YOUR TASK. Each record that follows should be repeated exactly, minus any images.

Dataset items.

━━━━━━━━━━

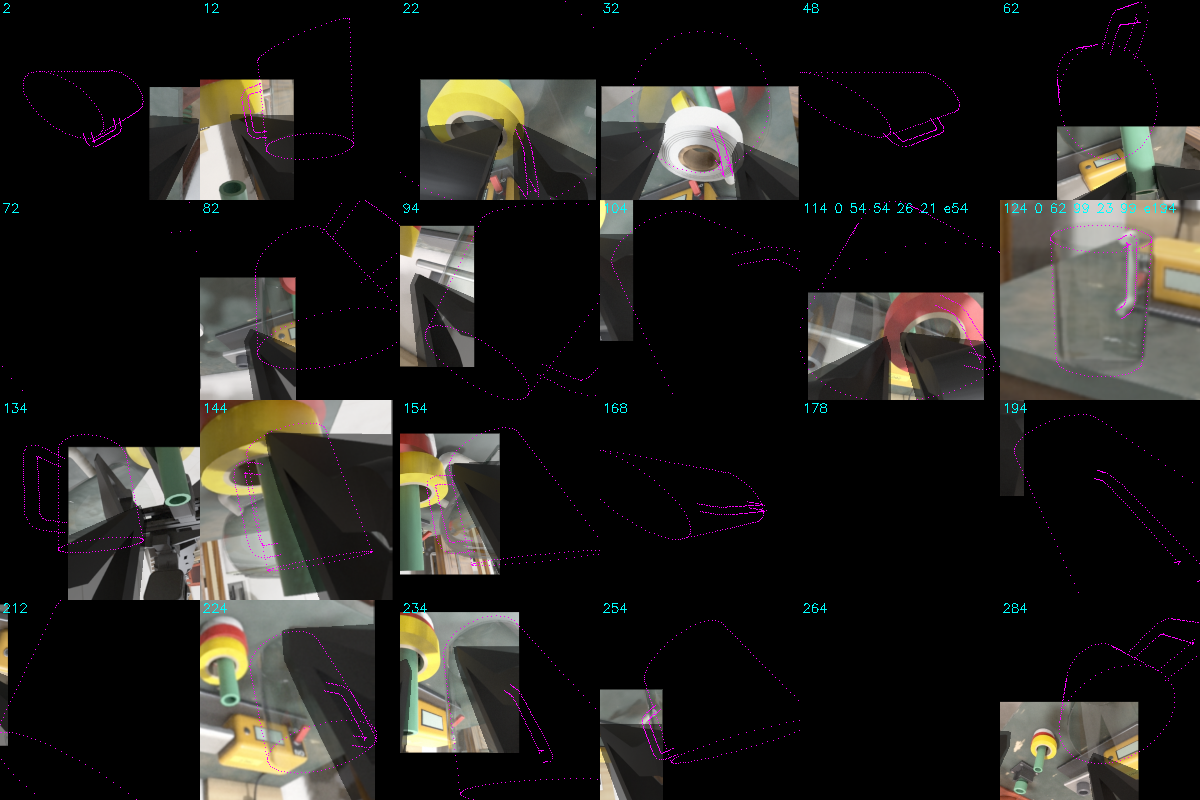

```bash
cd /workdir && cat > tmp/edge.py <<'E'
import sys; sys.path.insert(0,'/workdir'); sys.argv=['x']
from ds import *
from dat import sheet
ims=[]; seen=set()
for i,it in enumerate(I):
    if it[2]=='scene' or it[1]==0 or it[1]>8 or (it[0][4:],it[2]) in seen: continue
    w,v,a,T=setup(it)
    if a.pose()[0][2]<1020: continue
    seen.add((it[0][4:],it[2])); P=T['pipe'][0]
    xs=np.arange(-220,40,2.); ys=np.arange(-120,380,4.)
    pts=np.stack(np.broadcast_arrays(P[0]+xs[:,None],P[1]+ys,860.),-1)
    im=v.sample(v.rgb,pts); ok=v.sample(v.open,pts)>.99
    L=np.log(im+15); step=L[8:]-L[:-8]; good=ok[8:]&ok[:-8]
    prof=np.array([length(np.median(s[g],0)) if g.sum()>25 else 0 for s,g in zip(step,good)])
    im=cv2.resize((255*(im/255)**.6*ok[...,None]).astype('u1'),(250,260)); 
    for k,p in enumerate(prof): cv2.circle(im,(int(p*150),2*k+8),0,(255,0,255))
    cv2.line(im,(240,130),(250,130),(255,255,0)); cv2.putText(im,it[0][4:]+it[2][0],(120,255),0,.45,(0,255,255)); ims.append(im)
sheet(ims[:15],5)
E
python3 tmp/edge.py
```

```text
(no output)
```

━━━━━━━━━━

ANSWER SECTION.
```bash
cd /workdir && cat > tmp/edge.py <<'E'
import sys; sys.path.insert(0,'/workdir'); sys.argv=['x']
from ds import *
from dat import sheet
ims=[]; seen=set()
for i,it in enumerate(I):
    if it[2]=='scene' or it[1]==0 or it[1]>8 or (it[0][4:],it[2]) in seen: continue
    w,v,a,T=setup(it)
    if a.pose()[0][2]<1020: continue
    seen.add((it[0][4:],it[2])); P=T['pipe'][0]
    xs=np.arange(-220,40,2.); ys=np.arange(-120,380,4.)
    pts=np.stack(np.broadcast_arrays(P[0]+xs[:,None],P[1]+ys,860.),-1)
    im=v.sample(v.rgb,pts); ok=v.sample(v.open,pts)>.99
    L=np.log(im+15); step=L[8:]-L[:-8]; good=ok[8:]&ok[:-8]
    prof=np.array([length(np.median(s[g],0)) if g.sum()>25 else 0 for s,g in zip(step,good)])
    im=cv2.resize((255*(im/255)**.6*ok[...,None]).astype('u1'),(250,260)); 
    for k,p in enumerate(prof): cv2.circle(im,(int(p*150),2*k+8),0,(255,0,255))
    cv2.line(im,(240,130),(250,130),(255,255,0)); cv2.putText(im,it[0][4:]+it[2][0],(120,255),0,.45,(0,255,255)); ims.append(im)
sheet(ims[:15],5)
E
python3 tmp/edge.py
```

```text
(no output)
```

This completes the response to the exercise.